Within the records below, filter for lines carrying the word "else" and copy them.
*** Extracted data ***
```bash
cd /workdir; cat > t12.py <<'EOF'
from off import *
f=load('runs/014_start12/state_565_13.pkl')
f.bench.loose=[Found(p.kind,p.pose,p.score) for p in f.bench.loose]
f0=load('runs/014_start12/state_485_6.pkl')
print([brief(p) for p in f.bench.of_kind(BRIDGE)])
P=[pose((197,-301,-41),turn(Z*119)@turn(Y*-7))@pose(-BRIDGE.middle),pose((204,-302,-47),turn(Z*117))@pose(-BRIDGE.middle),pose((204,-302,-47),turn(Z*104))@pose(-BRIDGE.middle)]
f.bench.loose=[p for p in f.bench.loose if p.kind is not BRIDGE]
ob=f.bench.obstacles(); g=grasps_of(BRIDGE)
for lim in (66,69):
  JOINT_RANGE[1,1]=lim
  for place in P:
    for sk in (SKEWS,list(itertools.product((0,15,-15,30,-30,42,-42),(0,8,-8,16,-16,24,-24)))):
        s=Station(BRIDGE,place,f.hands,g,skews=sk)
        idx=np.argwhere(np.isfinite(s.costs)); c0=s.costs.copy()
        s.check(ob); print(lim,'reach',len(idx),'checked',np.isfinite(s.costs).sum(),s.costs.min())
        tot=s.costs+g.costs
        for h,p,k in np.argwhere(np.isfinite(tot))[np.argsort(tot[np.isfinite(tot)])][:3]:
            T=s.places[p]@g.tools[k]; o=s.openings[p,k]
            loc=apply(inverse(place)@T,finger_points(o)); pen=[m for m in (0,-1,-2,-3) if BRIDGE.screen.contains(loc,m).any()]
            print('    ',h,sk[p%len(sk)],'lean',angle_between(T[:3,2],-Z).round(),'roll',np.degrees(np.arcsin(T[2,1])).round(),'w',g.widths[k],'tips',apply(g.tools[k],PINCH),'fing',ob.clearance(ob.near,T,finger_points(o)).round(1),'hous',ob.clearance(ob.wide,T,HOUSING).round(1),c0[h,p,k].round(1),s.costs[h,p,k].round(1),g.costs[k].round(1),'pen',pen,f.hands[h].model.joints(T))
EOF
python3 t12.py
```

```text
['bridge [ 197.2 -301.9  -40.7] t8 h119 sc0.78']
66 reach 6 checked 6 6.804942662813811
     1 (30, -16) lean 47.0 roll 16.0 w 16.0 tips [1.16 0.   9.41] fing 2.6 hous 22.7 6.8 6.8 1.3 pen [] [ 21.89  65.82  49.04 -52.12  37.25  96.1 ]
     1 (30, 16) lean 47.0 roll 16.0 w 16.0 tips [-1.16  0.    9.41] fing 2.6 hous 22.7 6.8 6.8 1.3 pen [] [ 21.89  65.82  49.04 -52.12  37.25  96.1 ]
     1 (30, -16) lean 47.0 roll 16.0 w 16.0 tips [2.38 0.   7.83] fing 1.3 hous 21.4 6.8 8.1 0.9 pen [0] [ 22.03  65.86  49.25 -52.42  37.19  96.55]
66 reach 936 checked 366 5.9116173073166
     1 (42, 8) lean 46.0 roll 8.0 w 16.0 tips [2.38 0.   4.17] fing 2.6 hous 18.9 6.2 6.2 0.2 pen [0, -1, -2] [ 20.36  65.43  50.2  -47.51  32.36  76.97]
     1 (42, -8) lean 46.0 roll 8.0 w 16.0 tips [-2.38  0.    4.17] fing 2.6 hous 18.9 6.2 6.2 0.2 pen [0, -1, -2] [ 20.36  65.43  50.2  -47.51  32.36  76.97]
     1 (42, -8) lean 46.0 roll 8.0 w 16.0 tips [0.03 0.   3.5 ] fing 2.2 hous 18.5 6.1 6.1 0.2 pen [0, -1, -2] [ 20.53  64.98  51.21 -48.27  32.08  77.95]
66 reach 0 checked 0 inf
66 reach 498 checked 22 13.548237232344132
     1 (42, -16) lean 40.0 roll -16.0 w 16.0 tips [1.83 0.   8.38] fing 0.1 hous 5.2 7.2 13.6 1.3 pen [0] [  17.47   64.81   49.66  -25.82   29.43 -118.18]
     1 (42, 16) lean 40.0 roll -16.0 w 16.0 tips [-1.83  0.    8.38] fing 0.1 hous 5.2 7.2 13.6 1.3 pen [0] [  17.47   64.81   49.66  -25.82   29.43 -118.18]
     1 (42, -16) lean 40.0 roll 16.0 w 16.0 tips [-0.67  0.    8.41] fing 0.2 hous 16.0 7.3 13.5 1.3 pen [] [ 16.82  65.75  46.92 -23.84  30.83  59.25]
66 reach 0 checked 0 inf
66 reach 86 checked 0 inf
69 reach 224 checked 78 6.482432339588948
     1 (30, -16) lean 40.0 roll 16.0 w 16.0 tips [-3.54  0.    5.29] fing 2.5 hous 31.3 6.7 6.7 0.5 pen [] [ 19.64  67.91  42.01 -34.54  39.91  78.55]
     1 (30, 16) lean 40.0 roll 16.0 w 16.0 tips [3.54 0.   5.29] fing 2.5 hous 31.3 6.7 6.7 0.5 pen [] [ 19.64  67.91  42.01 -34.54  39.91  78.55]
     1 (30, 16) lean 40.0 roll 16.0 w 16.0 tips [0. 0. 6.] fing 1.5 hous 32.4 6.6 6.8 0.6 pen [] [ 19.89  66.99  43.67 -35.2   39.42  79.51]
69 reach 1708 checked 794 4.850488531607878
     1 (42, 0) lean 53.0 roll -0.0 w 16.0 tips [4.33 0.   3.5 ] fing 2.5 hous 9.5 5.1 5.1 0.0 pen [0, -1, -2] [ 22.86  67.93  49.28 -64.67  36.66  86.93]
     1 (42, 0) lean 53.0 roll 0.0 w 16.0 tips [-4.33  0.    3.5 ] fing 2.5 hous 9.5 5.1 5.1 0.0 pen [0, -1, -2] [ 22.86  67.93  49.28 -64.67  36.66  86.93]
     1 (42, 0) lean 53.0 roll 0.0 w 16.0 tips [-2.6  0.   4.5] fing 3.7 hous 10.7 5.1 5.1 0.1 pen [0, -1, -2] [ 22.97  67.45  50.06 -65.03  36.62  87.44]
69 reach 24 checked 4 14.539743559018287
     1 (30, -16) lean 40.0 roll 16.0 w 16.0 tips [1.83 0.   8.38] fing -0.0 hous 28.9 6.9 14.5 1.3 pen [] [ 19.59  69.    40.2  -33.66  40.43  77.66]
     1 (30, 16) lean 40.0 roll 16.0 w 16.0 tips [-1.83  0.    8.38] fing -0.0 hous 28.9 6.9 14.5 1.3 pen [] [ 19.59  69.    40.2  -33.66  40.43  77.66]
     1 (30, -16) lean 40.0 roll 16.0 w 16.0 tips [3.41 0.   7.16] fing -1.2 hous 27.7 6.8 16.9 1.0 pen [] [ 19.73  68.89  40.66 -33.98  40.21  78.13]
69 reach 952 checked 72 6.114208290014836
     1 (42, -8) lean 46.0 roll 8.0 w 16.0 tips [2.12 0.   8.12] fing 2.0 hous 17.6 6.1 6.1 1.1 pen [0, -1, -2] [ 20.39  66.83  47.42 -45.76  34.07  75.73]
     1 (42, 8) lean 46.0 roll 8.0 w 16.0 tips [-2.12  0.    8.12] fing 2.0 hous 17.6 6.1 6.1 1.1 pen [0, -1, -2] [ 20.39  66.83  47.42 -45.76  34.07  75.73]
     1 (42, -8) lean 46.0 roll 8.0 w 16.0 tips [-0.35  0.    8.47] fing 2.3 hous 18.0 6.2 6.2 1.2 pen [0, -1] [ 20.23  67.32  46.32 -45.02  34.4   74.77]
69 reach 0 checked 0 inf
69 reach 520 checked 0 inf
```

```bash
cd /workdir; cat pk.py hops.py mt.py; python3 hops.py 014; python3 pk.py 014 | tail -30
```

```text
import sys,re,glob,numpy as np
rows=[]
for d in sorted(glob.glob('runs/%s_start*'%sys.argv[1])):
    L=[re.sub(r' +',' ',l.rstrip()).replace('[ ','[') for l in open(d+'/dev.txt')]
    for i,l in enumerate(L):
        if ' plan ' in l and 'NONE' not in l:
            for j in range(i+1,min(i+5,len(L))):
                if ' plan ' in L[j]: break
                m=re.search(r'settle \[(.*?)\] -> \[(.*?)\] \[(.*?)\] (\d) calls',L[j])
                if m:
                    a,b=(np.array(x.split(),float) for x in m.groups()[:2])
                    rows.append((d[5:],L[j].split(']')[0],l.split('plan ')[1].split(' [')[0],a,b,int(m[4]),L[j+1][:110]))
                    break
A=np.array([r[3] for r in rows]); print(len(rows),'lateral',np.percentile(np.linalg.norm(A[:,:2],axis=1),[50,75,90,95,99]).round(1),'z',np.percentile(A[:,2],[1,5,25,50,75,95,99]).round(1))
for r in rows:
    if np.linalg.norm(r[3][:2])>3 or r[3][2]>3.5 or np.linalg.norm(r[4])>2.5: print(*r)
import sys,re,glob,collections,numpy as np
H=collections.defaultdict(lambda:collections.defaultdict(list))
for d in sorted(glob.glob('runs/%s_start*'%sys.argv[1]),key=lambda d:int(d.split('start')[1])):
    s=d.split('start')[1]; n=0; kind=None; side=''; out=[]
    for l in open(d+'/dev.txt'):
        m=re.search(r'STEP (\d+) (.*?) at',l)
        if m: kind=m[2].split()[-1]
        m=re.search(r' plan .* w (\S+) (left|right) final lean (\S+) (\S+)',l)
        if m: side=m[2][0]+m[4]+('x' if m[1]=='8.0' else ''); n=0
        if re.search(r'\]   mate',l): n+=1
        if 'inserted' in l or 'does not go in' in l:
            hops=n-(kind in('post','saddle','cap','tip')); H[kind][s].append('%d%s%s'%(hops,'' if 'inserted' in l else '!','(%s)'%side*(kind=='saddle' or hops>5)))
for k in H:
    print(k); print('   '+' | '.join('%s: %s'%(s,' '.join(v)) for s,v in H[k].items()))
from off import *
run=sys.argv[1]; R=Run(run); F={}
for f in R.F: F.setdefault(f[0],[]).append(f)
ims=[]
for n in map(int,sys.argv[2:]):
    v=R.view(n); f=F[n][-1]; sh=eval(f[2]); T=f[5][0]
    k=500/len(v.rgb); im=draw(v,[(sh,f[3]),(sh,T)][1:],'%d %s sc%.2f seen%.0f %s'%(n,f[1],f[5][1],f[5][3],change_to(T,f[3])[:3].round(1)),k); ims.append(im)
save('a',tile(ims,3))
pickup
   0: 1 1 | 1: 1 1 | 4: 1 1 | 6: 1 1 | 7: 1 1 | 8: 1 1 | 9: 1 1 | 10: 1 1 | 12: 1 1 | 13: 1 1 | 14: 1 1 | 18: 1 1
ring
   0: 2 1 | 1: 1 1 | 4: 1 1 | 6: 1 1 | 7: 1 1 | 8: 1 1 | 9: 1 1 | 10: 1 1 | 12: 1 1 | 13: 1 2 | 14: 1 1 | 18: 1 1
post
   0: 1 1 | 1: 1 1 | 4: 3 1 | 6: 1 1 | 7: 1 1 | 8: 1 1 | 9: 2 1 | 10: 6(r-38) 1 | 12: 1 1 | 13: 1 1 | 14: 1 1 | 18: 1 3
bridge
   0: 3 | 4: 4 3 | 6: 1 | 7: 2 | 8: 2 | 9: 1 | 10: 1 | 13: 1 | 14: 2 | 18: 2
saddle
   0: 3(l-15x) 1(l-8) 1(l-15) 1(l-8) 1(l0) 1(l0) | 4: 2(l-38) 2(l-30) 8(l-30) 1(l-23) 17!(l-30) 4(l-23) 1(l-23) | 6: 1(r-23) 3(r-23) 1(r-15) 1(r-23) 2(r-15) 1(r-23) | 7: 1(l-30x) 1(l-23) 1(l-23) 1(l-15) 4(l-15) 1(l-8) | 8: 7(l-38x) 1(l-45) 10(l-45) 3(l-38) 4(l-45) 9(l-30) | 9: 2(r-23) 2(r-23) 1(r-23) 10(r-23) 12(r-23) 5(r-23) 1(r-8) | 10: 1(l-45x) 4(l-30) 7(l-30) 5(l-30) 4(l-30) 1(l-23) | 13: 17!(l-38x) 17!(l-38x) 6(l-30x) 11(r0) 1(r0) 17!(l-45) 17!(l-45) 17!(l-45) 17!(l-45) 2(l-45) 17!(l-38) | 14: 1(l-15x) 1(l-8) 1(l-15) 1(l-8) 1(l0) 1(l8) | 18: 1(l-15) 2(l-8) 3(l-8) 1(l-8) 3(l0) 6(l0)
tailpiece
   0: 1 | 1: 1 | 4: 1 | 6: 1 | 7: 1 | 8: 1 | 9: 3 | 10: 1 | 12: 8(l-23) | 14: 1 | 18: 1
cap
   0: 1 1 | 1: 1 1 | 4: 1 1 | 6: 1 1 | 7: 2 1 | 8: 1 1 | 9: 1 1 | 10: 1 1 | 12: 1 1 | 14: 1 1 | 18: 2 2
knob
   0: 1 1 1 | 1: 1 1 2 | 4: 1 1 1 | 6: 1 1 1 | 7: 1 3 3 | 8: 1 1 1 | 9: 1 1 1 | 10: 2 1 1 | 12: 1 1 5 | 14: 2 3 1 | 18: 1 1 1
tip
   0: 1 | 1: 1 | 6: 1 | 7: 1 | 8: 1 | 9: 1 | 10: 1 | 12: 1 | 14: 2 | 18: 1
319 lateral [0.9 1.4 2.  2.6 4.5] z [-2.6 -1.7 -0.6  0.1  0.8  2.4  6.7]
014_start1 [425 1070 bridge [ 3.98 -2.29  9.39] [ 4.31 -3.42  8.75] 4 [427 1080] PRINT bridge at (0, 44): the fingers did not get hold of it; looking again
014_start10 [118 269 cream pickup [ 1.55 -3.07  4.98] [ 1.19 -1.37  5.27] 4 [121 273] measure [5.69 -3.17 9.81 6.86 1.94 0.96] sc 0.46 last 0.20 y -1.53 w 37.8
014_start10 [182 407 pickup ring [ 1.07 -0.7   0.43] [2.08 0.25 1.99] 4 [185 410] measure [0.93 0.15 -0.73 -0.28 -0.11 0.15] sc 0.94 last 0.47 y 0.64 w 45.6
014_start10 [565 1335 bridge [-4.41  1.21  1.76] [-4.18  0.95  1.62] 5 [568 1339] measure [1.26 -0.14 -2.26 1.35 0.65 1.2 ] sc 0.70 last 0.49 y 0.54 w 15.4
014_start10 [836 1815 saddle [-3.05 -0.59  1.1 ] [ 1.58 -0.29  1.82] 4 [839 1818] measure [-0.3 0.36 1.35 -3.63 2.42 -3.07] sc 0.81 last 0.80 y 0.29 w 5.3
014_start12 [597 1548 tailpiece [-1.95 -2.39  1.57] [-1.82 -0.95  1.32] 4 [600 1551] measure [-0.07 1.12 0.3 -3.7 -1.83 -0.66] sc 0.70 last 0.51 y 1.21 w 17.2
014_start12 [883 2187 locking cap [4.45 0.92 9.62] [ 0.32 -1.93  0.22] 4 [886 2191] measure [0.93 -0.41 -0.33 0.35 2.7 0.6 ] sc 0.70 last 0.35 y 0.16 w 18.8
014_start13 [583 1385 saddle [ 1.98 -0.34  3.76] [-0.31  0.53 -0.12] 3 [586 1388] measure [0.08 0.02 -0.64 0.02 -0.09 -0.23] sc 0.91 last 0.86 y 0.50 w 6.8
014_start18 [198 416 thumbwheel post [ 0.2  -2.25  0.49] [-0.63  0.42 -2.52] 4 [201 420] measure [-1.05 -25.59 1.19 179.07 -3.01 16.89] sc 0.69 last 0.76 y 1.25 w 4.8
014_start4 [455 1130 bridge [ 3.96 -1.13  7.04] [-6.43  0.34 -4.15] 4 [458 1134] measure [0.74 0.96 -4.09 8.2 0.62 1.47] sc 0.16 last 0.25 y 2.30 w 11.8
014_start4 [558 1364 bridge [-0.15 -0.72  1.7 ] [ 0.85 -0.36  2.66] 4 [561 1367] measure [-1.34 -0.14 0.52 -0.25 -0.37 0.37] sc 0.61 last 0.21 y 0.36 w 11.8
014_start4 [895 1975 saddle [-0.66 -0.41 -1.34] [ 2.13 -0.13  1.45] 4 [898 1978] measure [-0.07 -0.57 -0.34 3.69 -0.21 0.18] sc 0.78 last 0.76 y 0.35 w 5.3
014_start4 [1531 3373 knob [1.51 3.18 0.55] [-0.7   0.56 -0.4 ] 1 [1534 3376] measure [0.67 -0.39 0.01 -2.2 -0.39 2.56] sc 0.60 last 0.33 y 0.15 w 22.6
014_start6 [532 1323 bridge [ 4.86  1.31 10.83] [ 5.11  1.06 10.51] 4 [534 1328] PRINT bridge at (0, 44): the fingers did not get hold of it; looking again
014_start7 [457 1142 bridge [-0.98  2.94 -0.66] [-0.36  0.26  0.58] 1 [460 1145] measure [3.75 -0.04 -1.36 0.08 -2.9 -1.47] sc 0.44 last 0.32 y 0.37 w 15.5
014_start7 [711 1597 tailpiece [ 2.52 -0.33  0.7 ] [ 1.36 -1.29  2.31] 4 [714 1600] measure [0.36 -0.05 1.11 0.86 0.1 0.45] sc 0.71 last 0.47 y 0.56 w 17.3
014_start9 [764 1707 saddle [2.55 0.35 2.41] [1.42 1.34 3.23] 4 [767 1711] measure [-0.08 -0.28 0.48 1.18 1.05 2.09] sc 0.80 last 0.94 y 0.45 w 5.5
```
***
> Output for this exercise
        if m: side=m[2][0]+m[4]+('x' if m[1]=='8.0' else ''); n=0
            hops=n-(kind in('post','saddle','cap','tip')); H[kind][s].append('%d%s%s'%(hops,'' if 'inserted' in l else '!','(%s)'%side*(kind=='saddle' or hops>5)))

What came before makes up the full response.